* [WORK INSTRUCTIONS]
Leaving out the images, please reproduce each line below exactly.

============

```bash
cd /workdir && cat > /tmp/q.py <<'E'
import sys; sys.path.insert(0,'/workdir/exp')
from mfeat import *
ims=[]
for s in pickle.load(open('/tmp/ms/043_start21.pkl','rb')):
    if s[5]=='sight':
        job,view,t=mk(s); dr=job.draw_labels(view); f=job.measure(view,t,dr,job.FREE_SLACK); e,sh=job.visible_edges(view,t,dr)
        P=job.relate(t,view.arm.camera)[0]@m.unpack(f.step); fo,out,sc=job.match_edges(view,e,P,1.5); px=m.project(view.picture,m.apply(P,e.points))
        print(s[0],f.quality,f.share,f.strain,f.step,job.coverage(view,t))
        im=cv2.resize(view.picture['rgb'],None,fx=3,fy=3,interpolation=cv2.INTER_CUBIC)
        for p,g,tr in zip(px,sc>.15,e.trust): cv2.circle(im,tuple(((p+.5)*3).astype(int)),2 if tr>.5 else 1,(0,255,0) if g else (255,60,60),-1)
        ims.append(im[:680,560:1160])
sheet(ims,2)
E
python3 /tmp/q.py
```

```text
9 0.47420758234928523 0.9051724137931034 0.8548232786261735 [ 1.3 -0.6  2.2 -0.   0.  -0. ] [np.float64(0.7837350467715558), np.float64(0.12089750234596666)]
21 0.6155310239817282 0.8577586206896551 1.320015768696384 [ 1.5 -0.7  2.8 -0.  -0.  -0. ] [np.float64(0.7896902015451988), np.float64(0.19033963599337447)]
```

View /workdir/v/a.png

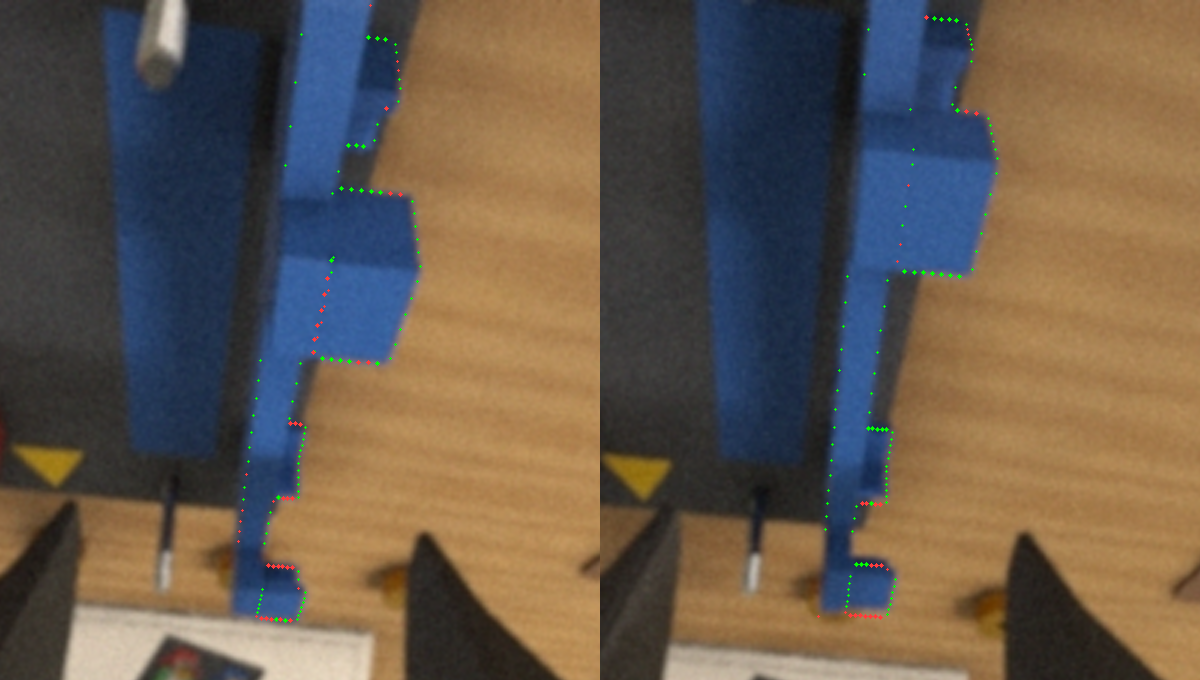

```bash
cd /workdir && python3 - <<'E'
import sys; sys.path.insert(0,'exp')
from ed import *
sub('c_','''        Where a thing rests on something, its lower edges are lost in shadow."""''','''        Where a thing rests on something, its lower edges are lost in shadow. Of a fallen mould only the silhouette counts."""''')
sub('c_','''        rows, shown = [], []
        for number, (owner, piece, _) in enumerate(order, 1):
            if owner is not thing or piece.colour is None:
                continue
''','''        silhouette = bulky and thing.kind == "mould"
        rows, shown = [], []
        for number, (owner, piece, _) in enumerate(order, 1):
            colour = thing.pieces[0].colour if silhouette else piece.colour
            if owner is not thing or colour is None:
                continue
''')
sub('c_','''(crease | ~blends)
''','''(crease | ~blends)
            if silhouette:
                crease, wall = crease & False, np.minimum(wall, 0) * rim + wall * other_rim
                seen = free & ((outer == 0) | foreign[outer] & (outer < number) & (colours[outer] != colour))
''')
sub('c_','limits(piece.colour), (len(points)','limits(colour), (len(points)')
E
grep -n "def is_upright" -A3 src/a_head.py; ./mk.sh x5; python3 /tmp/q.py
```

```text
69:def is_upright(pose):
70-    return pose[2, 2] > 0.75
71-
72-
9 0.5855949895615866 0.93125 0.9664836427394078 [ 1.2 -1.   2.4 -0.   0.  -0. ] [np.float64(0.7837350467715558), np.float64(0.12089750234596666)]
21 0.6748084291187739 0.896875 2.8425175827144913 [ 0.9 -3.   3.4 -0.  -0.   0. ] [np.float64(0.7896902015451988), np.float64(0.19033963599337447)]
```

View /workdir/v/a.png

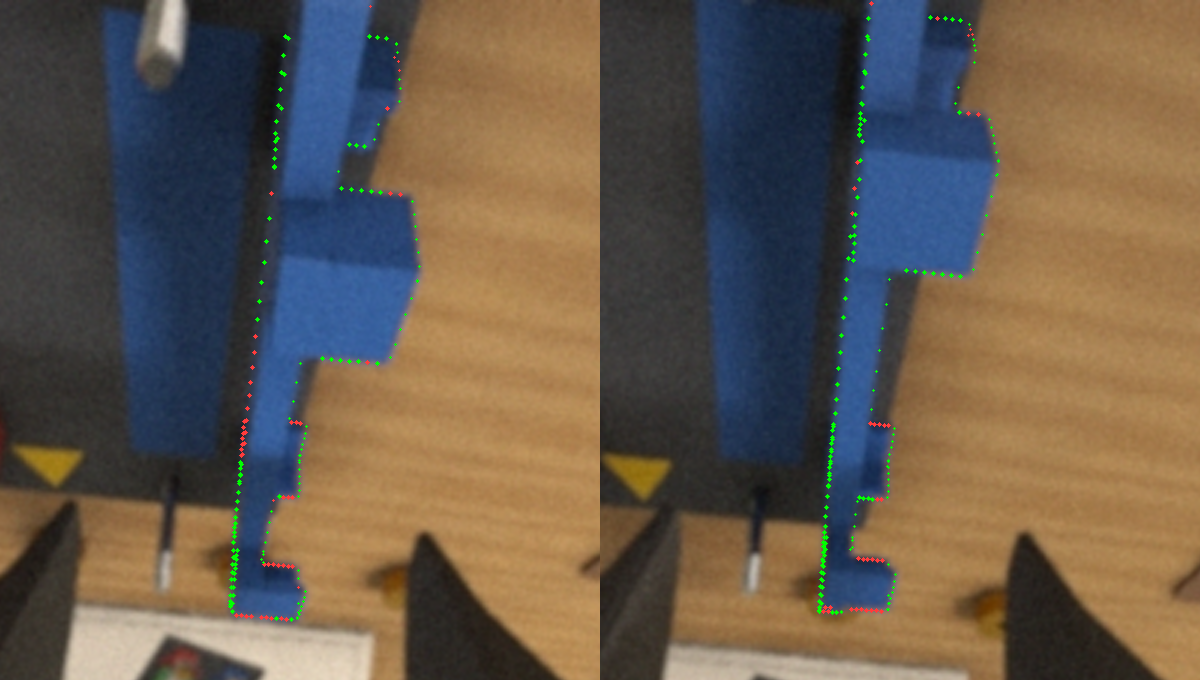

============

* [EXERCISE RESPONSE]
```bash
cd /workdir && cat > /tmp/q.py <<'E'
import sys; sys.path.insert(0,'/workdir/exp')
from mfeat import *
ims=[]
for s in pickle.load(open('/tmp/ms/043_start21.pkl','rb')):
    if s[5]=='sight':
        job,view,t=mk(s); dr=job.draw_labels(view); f=job.measure(view,t,dr,job.FREE_SLACK); e,sh=job.visible_edges(view,t,dr)
        P=job.relate(t,view.arm.camera)[0]@m.unpack(f.step); fo,out,sc=job.match_edges(view,e,P,1.5); px=m.project(view.picture,m.apply(P,e.points))
        print(s[0],f.quality,f.share,f.strain,f.step,job.coverage(view,t))
        im=cv2.resize(view.picture['rgb'],None,fx=3,fy=3,interpolation=cv2.INTER_CUBIC)
        for p,g,tr in zip(px,sc>.15,e.trust): cv2.circle(im,tuple(((p+.5)*3).astype(int)),2 if tr>.5 else 1,(0,255,0) if g else (255,60,60),-1)
        ims.append(im[:680,560:1160])
sheet(ims,2)
E
python3 /tmp/q.py
```

```text
9 0.47420758234928523 0.9051724137931034 0.8548232786261735 [ 1.3 -0.6  2.2 -0.   0.  -0. ] [np.float64(0.7837350467715558), np.float64(0.12089750234596666)]
21 0.6155310239817282 0.8577586206896551 1.320015768696384 [ 1.5 -0.7  2.8 -0.  -0.  -0. ] [np.float64(0.7896902015451988), np.float64(0.19033963599337447)]
```

View /workdir/v/a.png


```bash
cd /workdir && python3 - <<'E'
import sys; sys.path.insert(0,'exp')
from ed import *
sub('c_','''        Where a thing rests on something, its lower edges are lost in shadow."""''','''        Where a thing rests on something, its lower edges are lost in shadow. Of a fallen mould only the silhouette counts."""''')
sub('c_','''        rows, shown = [], []
        for number, (owner, piece, _) in enumerate(order, 1):
            if owner is not thing or piece.colour is None:
                continue
''','''        silhouette = bulky and thing.kind == "mould"
        rows, shown = [], []
        for number, (owner, piece, _) in enumerate(order, 1):
            colour = thing.pieces[0].colour if silhouette else piece.colour
            if owner is not thing or colour is None:
                continue
''')
sub('c_','''(crease | ~blends)
''','''(crease | ~blends)
            if silhouette:
                crease, wall = crease & False, np.minimum(wall, 0) * rim + wall * other_rim
                seen = free & ((outer == 0) | foreign[outer] & (outer < number) & (colours[outer] != colour))
''')
sub('c_','limits(piece.colour), (len(points)','limits(colour), (len(points)')
E
grep -n "def is_upright" -A3 src/a_head.py; ./mk.sh x5; python3 /tmp/q.py
```

```text
69:def is_upright(pose):
70-    return pose[2, 2] > 0.75
71-
72-
9 0.5855949895615866 0.93125 0.9664836427394078 [ 1.2 -1.   2.4 -0.   0.  -0. ] [np.float64(0.7837350467715558), np.float64(0.12089750234596666)]
21 0.6748084291187739 0.896875 2.8425175827144913 [ 0.9 -3.   3.4 -0.  -0.   0. ] [np.float64(0.7896902015451988), np.float64(0.19033963599337447)]
```

View /workdir/v/a.png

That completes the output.